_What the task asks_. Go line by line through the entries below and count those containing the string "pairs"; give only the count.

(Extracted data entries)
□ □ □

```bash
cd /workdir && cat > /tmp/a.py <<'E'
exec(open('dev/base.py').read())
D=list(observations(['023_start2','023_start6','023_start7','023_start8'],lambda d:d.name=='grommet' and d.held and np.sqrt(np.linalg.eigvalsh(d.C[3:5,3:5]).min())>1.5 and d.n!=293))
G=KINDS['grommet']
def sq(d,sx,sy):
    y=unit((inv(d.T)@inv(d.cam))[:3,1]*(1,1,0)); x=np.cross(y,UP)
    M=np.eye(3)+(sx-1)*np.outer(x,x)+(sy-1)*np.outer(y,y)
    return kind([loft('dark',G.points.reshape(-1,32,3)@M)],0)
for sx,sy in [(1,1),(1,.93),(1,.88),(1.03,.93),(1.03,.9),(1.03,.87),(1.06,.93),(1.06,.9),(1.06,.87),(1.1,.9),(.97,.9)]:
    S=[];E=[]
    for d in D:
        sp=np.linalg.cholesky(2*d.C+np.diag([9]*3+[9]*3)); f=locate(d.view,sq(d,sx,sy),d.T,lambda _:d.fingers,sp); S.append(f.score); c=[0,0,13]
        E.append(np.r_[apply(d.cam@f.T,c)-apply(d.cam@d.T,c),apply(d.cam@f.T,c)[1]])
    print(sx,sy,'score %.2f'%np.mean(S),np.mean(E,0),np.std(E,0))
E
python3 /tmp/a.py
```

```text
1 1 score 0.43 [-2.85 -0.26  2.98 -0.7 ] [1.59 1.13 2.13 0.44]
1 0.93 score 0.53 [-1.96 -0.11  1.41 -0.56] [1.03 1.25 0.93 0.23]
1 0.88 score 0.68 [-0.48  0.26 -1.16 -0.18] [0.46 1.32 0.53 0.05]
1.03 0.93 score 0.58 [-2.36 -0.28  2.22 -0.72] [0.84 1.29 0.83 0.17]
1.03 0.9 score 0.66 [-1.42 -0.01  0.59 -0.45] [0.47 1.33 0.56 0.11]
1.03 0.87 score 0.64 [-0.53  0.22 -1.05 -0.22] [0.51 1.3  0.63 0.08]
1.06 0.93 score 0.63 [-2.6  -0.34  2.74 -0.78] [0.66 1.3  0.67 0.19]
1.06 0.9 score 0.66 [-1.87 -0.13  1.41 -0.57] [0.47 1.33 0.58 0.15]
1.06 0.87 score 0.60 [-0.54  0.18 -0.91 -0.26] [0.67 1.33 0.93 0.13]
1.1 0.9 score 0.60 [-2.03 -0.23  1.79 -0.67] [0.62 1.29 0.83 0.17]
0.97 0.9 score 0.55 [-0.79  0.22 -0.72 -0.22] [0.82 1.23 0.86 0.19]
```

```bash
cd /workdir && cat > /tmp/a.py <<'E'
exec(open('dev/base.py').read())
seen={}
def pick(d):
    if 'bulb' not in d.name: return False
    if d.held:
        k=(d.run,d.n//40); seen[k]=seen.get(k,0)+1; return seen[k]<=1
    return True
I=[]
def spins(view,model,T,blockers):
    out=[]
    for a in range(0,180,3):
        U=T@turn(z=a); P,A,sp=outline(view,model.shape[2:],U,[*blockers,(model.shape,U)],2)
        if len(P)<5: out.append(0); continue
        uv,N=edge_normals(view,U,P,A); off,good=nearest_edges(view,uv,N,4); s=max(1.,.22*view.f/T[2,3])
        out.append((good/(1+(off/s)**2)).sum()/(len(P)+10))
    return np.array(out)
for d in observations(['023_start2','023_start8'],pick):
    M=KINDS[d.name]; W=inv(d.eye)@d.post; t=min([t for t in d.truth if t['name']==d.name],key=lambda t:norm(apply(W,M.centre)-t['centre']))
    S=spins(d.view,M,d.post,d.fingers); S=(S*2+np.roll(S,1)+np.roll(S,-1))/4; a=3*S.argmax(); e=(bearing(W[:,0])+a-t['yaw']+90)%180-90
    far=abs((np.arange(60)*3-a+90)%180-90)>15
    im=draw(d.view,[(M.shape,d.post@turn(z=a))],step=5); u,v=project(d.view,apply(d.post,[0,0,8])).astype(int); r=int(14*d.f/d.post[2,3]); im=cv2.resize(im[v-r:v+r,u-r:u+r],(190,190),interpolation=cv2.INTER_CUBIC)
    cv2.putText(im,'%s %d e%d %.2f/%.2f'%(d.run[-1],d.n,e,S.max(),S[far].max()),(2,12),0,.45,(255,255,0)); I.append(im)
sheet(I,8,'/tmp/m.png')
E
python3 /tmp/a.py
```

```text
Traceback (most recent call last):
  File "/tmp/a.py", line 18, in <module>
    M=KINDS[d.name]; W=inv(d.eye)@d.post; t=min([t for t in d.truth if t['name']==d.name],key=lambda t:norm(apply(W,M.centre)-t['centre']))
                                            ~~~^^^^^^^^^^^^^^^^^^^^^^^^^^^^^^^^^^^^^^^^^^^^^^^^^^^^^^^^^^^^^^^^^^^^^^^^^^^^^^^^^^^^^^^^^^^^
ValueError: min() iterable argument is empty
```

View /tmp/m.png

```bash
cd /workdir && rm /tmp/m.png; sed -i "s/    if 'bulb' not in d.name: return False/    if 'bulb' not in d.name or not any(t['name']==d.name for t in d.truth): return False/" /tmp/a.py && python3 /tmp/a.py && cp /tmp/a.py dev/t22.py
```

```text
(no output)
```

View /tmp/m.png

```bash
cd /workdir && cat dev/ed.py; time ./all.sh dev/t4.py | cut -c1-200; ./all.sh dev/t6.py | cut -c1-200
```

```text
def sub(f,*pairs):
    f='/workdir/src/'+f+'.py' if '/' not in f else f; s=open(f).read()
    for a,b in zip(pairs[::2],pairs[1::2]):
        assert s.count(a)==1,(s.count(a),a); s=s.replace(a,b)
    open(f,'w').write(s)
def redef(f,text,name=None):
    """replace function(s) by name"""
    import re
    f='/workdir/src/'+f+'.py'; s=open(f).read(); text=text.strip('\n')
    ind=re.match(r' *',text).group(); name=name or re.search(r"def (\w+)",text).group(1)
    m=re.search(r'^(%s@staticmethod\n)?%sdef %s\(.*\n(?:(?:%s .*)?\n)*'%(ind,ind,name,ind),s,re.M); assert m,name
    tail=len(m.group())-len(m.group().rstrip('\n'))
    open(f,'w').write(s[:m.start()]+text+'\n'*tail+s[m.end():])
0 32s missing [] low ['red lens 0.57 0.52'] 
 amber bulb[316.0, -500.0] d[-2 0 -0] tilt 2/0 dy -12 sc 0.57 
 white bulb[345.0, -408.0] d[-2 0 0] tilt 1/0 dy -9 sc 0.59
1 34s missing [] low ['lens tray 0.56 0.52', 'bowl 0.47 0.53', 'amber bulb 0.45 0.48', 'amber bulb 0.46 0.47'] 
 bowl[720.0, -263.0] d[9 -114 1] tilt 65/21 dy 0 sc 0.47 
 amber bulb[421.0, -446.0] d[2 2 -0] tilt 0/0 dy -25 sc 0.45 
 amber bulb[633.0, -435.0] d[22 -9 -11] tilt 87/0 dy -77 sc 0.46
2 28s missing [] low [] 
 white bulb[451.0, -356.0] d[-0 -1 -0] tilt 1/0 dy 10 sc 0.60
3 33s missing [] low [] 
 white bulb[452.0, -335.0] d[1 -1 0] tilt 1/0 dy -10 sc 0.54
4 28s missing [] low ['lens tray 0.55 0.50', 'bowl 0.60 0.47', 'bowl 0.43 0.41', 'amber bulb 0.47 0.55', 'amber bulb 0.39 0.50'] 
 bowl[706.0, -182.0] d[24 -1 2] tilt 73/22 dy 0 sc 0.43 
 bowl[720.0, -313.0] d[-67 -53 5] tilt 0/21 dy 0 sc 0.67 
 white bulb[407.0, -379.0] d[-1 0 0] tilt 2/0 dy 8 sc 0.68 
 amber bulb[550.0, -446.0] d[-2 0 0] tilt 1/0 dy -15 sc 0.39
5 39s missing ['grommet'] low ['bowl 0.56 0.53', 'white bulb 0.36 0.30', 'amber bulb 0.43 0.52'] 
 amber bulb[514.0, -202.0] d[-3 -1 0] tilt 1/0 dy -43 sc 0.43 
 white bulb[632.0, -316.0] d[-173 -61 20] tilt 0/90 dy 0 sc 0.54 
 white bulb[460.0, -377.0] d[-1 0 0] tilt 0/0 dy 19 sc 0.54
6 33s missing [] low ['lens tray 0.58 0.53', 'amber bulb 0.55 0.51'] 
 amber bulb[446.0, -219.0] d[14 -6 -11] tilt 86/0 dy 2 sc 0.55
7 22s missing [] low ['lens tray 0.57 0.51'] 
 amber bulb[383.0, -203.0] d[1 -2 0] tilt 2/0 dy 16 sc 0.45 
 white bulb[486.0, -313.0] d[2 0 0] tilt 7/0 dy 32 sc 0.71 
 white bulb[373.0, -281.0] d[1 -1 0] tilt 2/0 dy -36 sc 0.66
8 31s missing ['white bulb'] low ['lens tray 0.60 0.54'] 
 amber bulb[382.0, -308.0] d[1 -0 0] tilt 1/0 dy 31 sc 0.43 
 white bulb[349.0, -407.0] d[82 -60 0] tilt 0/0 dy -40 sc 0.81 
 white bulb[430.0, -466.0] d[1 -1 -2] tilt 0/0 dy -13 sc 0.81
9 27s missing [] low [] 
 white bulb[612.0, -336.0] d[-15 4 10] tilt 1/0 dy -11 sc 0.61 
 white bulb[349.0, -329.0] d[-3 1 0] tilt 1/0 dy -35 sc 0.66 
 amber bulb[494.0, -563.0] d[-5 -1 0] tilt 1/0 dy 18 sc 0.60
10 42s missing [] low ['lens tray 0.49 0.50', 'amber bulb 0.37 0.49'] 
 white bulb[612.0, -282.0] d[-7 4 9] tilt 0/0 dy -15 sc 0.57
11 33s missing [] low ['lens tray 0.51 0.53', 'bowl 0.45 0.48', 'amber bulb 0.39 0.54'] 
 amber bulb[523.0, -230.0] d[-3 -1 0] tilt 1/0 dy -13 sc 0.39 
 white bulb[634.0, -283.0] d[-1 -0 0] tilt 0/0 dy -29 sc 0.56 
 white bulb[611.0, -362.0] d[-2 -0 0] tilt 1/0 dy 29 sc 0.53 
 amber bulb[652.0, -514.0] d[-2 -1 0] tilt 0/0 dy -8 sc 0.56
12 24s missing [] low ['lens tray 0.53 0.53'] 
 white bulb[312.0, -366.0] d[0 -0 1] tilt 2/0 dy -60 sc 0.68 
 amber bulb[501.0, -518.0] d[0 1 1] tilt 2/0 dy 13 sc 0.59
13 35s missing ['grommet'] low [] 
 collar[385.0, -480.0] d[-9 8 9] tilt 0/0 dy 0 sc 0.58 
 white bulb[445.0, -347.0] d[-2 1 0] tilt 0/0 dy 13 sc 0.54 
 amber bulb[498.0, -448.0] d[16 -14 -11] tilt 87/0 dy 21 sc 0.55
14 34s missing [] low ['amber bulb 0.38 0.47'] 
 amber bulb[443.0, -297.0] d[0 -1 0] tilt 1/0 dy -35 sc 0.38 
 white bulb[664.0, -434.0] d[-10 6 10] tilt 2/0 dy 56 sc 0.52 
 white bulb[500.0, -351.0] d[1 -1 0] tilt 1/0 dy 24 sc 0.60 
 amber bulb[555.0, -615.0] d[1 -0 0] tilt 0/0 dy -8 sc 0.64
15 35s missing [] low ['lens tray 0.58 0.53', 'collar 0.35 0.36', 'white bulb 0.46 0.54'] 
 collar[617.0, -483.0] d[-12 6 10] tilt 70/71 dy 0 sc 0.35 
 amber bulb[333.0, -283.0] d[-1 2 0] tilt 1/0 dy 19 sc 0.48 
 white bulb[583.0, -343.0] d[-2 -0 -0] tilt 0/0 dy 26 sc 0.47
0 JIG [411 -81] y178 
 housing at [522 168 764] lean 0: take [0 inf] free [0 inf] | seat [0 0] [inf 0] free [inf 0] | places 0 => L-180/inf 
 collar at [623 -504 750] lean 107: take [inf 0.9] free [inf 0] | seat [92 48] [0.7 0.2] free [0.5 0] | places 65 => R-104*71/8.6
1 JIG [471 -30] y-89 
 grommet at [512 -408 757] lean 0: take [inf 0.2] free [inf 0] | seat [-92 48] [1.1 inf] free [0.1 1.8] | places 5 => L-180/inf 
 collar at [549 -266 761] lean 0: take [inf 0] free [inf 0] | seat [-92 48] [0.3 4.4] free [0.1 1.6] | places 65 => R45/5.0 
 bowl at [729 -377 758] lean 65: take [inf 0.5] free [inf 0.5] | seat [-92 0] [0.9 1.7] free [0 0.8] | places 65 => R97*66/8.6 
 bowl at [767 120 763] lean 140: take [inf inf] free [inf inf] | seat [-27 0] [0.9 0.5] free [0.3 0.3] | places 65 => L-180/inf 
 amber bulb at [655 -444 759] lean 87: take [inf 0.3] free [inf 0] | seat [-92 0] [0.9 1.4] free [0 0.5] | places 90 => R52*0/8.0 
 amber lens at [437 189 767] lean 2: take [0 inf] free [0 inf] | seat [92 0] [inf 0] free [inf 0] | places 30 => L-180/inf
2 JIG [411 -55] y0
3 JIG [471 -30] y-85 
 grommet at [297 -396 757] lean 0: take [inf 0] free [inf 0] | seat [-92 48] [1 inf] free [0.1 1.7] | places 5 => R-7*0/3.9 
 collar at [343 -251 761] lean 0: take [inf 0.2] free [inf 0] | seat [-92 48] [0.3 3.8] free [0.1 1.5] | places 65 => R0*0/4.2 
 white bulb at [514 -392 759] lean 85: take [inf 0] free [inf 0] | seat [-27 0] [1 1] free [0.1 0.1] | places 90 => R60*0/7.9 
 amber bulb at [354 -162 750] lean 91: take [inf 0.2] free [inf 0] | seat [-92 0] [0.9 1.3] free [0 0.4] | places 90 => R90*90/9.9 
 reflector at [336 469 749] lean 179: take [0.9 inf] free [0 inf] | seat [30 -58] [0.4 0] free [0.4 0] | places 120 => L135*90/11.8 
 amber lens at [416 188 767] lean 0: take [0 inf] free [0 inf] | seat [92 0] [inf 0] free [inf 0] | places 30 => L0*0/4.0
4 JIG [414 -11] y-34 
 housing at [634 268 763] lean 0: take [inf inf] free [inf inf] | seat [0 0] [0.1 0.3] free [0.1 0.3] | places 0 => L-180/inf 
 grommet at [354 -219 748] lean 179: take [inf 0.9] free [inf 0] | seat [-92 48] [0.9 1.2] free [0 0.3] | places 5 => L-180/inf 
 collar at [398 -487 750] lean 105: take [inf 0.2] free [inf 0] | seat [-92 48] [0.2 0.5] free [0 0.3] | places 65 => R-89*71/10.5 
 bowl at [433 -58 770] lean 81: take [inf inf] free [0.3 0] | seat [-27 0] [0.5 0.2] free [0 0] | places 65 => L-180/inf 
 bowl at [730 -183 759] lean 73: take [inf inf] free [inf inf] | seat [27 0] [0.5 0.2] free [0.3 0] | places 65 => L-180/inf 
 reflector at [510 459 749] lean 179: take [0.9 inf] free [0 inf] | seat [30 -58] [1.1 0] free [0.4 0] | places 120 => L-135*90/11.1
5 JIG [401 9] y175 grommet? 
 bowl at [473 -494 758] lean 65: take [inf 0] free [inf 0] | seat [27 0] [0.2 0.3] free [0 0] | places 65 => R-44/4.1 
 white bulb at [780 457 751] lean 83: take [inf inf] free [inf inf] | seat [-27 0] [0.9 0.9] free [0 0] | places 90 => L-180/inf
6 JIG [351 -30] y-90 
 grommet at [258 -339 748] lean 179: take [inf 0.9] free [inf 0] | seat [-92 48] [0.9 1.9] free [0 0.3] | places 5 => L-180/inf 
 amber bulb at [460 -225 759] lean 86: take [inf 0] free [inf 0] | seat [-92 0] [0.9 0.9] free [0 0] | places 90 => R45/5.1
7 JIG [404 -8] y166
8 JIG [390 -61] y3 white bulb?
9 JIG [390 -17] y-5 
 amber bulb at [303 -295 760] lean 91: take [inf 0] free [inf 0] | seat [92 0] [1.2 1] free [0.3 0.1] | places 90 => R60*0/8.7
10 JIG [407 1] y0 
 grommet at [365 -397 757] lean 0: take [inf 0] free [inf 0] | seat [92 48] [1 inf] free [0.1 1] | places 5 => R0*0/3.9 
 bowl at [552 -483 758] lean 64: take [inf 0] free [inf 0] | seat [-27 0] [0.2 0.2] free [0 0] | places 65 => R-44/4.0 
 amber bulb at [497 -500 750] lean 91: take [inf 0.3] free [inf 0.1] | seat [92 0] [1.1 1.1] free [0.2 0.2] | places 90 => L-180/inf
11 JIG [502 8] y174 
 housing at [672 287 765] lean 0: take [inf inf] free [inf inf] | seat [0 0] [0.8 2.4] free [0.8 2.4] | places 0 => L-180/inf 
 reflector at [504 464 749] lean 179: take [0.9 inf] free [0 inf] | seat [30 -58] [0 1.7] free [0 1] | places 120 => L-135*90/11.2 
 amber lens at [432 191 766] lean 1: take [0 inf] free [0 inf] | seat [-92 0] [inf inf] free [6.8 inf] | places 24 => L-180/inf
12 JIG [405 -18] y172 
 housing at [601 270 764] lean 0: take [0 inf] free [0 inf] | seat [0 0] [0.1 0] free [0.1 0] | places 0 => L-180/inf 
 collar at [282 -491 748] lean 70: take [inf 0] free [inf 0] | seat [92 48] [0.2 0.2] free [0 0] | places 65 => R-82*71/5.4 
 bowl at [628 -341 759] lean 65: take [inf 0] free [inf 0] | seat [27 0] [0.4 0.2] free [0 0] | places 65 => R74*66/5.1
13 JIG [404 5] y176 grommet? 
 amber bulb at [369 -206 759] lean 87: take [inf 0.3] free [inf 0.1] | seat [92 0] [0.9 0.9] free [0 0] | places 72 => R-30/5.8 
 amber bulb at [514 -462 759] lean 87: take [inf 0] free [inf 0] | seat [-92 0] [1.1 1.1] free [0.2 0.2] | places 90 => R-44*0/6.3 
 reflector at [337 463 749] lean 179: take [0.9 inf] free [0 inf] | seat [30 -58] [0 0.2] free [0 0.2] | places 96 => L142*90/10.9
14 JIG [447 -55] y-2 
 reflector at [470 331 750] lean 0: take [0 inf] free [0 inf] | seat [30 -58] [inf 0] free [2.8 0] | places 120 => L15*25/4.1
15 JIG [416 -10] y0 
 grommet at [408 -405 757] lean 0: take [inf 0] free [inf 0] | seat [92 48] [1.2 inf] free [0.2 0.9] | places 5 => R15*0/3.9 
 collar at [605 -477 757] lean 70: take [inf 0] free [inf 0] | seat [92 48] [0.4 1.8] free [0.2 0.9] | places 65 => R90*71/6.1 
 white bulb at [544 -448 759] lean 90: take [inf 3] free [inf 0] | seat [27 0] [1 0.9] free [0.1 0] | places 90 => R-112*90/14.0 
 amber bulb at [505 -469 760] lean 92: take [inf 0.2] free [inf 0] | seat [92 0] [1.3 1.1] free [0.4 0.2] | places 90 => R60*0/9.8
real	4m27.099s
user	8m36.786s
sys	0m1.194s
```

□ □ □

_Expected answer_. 2